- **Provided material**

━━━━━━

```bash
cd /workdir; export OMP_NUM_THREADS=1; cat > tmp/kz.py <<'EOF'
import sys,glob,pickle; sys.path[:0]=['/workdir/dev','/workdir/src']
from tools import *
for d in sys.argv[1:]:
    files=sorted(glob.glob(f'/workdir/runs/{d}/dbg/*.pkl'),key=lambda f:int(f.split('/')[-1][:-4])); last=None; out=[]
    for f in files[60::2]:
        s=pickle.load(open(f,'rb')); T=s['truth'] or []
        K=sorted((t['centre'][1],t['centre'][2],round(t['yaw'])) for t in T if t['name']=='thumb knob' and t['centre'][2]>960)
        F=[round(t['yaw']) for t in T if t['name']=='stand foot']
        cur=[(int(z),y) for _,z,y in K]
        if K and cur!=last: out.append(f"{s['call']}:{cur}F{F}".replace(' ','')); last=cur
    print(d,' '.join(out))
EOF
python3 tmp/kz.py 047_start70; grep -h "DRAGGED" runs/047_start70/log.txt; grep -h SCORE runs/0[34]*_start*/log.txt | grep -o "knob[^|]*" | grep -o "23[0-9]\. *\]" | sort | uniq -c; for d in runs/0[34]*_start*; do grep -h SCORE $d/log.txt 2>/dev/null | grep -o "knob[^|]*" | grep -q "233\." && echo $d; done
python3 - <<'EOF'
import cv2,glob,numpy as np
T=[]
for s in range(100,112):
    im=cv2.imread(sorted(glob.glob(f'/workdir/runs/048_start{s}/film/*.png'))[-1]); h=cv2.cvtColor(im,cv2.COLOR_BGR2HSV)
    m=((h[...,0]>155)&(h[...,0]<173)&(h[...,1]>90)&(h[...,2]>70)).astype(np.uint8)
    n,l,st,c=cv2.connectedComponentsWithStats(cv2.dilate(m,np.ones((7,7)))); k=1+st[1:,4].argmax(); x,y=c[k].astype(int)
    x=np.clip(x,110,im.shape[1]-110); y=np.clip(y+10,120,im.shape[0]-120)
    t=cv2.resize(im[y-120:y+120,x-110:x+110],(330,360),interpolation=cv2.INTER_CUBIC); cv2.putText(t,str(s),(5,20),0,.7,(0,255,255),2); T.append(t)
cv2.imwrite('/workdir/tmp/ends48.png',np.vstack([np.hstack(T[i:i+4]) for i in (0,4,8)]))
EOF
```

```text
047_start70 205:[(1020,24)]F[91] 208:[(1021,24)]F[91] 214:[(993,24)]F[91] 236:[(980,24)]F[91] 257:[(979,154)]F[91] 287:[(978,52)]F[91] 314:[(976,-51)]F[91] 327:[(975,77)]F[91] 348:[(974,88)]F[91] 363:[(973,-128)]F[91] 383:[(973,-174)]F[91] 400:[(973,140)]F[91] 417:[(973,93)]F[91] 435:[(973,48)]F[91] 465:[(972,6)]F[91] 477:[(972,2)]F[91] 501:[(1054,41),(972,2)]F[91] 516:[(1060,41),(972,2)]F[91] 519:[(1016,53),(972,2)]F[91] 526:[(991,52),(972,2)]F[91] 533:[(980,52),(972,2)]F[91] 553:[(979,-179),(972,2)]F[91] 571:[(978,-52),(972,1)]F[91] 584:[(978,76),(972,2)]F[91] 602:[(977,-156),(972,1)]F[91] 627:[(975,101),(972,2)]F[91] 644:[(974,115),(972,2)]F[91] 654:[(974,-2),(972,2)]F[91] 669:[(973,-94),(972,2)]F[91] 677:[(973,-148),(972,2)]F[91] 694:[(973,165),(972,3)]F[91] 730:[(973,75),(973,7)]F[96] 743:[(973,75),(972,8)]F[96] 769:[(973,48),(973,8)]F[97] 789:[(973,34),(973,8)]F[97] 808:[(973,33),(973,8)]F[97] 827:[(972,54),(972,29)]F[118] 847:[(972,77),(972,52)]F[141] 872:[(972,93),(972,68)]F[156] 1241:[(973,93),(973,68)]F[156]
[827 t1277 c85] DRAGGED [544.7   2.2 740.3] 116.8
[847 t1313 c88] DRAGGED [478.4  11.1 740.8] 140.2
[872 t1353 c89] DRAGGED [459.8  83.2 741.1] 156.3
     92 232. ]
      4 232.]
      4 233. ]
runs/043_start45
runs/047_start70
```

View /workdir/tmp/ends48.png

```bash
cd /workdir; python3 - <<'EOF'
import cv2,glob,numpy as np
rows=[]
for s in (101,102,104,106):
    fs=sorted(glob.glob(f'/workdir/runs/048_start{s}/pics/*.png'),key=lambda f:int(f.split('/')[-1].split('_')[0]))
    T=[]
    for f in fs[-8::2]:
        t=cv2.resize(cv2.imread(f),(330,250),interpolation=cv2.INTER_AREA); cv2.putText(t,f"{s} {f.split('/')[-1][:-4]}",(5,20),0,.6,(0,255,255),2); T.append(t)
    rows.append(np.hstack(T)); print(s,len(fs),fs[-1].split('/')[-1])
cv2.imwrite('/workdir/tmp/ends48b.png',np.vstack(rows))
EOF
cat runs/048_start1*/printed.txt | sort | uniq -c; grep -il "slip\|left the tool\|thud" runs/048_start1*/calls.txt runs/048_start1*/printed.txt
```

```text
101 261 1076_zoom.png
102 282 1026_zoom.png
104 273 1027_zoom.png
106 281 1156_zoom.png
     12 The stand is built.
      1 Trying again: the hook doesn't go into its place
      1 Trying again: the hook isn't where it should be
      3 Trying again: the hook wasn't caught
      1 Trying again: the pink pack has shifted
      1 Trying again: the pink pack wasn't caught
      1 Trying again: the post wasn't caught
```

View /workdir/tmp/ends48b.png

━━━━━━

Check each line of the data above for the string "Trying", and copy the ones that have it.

      1 Trying again: the hook doesn't go into its place
      1 Trying again: the hook isn't where it should be
      3 Trying again: the hook wasn't caught
      1 Trying again: the pink pack has shifted
      1 Trying again: the pink pack wasn't caught
      1 Trying again: the post wasn't caught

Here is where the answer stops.